Gregory Norminton’s THE DEVIL’S HIGHWAY, a novel deeply rooted in place, is published today by Fourth Estate in hardback, ebook and audiobook. Gregory read an extract from the dazzling novel at a packed launch at Daunt Books’ in Holland Park last night. The paperback will follow in September 2018.
In December, Robert Macfarlane selected THE DEVIL’S HIGHWAY as his book of the year for Resurgence magazine, calling it ‘a powerful meditation on the damages – and the good – we have wrought, and will wreak, on the living world.’ George Monbiot also commented on its importance in addressing environmental issues, saying, ‘it's brilliant. The best treatment of climate change in fiction I've come across. A powerful, essential novel.’
This weekend The Guardian’s M. John Harrison praised the novel for being ‘satisfyingly Alan Garnereseque…. …. reminiscent of Will Self’s THE BOOK OF DAVE or Russell Hoban’s RIDDLEY WALKER’, and in the TLS Jay Griffiths describes it as ‘profound and powerful, its prose moving to poetry. Gregory Norminton writes in language scraped down to its bleached bones – but how exquisitely he makes those bones sing.’

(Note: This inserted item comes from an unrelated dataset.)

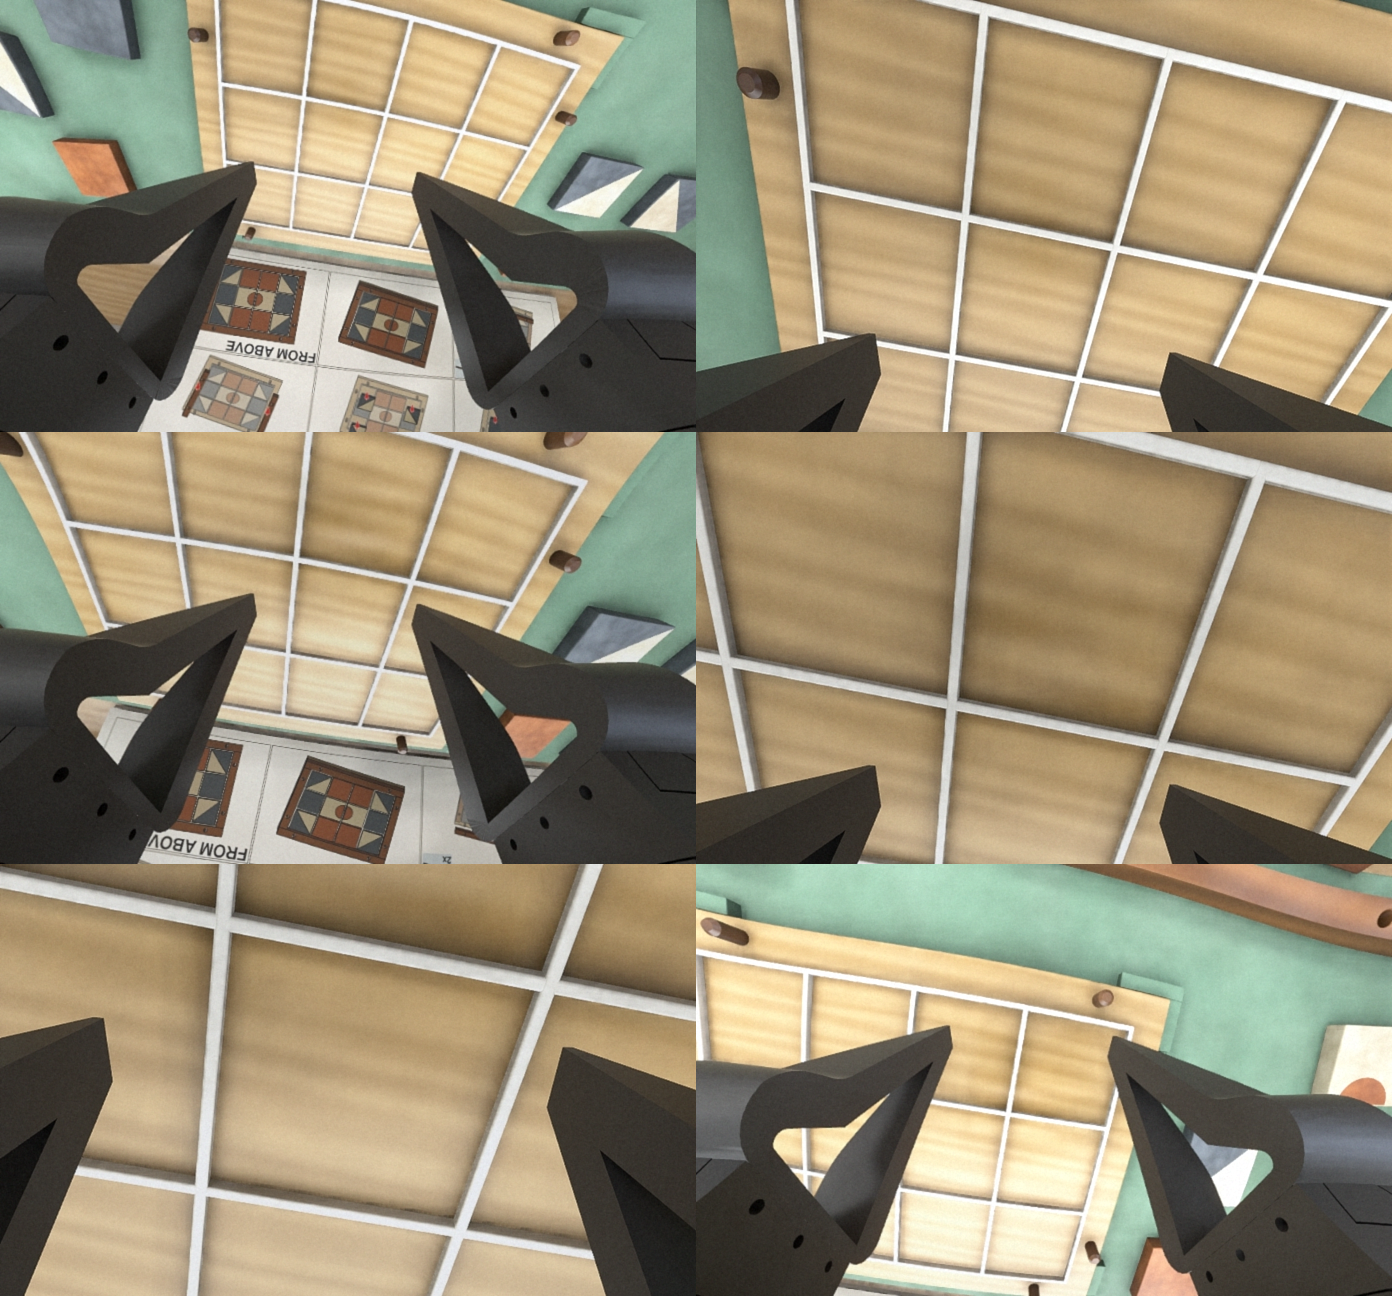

Set on one Roman road in three time periods over three thousand years, THE DEVIL’S HIGHWAY is a breathtakingly original novel that challenges our dearly held assumptions about civilisation.
An ancient British boy, discovering a terrorist plot, must betray his brother to save his tribe. In the twenty-first century, two people – one traumatised by war, another by divorce – clash over the use and meaning of a landscape. In the distant future, a gang of feral children struggles to reach safety in a broken world. Their stories are linked by one ancient road, the ‘Devil’s Highway’ in the heart of England: the site of human struggles that resemble one another more than they differ.
In March, Gregory will be speaking alongside Rachel Lichtenstein about place in writing at a special event hosted by The Manchester Writing School at Manchester Met and the International Anthony Burgess Foundation.
Visit Gregory’s website here.
Follow Gregory on Twitter here.
Gregory Norminton is a novelist, actor, playwright, and environmental activist, born in 1976. He is a Senior Lecturer in Creative Writing at the Manchester Writing School. He has published five novels including SERIOUS THINGS and THE SHIP FOOLS, and two short story collections. Several short stories and dramatisations have been broadcast on BBC Radio 4. His most recent collection, THE GHOST WHO BLED was released by Comma Press last year.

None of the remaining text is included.